Um filme único, que fala da fragilidade insuspeita em todos nós.

segunda-feira, 19 de maio de 2014

Sob a Pele


“Sob a Pele”- “Under the Skin” Reino Unido, 2013
Direção: Jonathan Glazer


Nossa pele nos cobre e nos veste. Debaixo dela somos todos semelhantes mas as aparências dadas pelos contornos e cor da pele, olhos e cabelos nos diferenciam.
O misterioso filme “Sob a Pele”, brinca com a idéia da pele como cobertura ou disfarce.
Um ser, vindo de uma estrela ou planeta longinquos, aparece por aqui, como uma luz intensa e se veste com uma pele humana, ou um simulacro dela e toma a forma de uma mulher bela e sedutora.
Scarlett Johansson, talentosa e única, parece ser uma linda mulher mas as aparências enganam. Ela é aquele ser que veio de um lugar distante.
Nas ruas e estradas da Escócia ela caça suas presas, homens solitários, enfeitiçados com a boca vermelha, os olhos claros, cabeleira escura e pele branca. O corpo escultural está semi-coberto por um casaco de pele barato.
Aquele furgão branco que ela dirige, pára muitas vêzes para recolher homens que vão segui-la para um lugar que será fatal para eles.
Mas por que ela faz isso? Não há nenhuma explicação. É uma predadora de homens que querem sexo com uma bela mulher anônima. Mas, também estranhamente, ela só aceita destruir solitários sem família.
Até que se depara com um homem que parece ter saido de um quadro de Francis Bacon. Com ele, ela começa a tocar e a se deixar ser tocada. E ele é o único que será poupado.
A partir daí, parece que ela fica seduzida pelo toque de uma outra pele. Experimenta sensações humanas pela primeira vez.
A bela, que não se sabe bela, olha-se no espelho e se admira com o que vê. Suas curvas atraentes, detalhadas pela câmara, são vistas e admiradas pelo ser que habita aquela pele.
E parece que vai querer experimentar também o que todos aqueles homens queriam e não tiveram.
E isso vai ser o seu fim.
O final faz lembrar das feiticeiras da Idade Média e seu triste destino.
Escuro, sombrio, intenso e curioso, o filme “Sob a Pele” atrai a atenção de quem gosta de mistérios.

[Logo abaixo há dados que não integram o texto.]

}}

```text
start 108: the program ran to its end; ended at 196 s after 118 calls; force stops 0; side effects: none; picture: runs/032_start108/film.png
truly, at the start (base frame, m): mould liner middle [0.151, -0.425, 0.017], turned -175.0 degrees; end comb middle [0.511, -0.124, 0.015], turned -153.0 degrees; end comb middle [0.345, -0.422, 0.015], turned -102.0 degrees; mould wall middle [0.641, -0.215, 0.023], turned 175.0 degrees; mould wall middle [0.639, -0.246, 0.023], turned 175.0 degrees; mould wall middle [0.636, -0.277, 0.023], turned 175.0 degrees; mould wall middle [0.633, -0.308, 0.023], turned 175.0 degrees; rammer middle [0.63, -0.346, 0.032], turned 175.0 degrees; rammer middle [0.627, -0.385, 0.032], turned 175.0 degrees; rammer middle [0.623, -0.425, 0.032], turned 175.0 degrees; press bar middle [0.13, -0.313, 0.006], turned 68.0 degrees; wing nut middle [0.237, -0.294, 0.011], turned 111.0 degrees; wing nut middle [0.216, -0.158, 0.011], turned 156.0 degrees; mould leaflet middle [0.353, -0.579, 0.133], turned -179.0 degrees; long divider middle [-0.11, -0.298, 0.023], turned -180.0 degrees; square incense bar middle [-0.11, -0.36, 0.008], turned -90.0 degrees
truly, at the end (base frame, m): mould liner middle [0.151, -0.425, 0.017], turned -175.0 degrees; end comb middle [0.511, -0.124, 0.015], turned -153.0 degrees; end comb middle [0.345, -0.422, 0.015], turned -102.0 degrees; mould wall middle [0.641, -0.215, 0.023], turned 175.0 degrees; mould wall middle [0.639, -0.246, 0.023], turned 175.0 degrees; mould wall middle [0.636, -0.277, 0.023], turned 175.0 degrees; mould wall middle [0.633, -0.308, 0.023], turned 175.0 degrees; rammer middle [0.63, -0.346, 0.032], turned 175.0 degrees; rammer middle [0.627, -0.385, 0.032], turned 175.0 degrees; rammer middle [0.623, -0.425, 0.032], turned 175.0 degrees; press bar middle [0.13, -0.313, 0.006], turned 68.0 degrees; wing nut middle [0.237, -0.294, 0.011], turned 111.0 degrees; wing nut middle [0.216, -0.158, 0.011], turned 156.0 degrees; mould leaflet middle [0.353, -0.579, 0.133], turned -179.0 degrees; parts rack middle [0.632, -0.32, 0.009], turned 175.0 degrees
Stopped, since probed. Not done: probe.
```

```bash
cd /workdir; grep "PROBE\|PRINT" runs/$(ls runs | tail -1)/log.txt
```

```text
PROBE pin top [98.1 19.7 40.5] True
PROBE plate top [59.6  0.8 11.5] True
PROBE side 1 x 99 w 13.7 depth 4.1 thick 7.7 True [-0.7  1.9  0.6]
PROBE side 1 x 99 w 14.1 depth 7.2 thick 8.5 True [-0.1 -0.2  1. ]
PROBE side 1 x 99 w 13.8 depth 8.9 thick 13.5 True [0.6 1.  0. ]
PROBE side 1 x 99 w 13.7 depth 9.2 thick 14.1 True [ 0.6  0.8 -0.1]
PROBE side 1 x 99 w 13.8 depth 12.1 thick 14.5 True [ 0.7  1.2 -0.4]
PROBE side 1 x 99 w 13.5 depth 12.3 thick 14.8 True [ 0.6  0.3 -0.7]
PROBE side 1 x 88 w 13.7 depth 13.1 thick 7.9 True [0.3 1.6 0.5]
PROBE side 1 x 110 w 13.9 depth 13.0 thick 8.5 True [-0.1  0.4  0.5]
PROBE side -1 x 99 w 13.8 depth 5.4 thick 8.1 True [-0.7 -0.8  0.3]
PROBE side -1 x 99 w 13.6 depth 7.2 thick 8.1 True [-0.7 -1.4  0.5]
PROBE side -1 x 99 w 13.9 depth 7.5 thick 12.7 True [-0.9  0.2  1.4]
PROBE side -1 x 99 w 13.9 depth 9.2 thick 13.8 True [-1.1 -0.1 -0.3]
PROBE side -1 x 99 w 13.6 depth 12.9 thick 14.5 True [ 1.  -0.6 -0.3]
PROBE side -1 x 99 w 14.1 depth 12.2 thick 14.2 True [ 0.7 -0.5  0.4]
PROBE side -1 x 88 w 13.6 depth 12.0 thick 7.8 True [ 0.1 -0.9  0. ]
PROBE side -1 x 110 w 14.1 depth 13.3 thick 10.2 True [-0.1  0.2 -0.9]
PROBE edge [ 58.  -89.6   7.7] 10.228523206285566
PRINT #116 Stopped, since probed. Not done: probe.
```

As lacunas terão que ser preenchidas pela imaginação de quem gosta de contar histórias.
As imagens belíssimas, o clima que vai sendo criado, a trilha sonora de Mica Levi que complementa o não dito, levam o espectador a ter vontade de conhecer o livro de Michel Faber no qual o filme se baseou.
Talvez para bucar respostas, que certamente não serão dadas. Afinal, quem possui o segredo do desejo?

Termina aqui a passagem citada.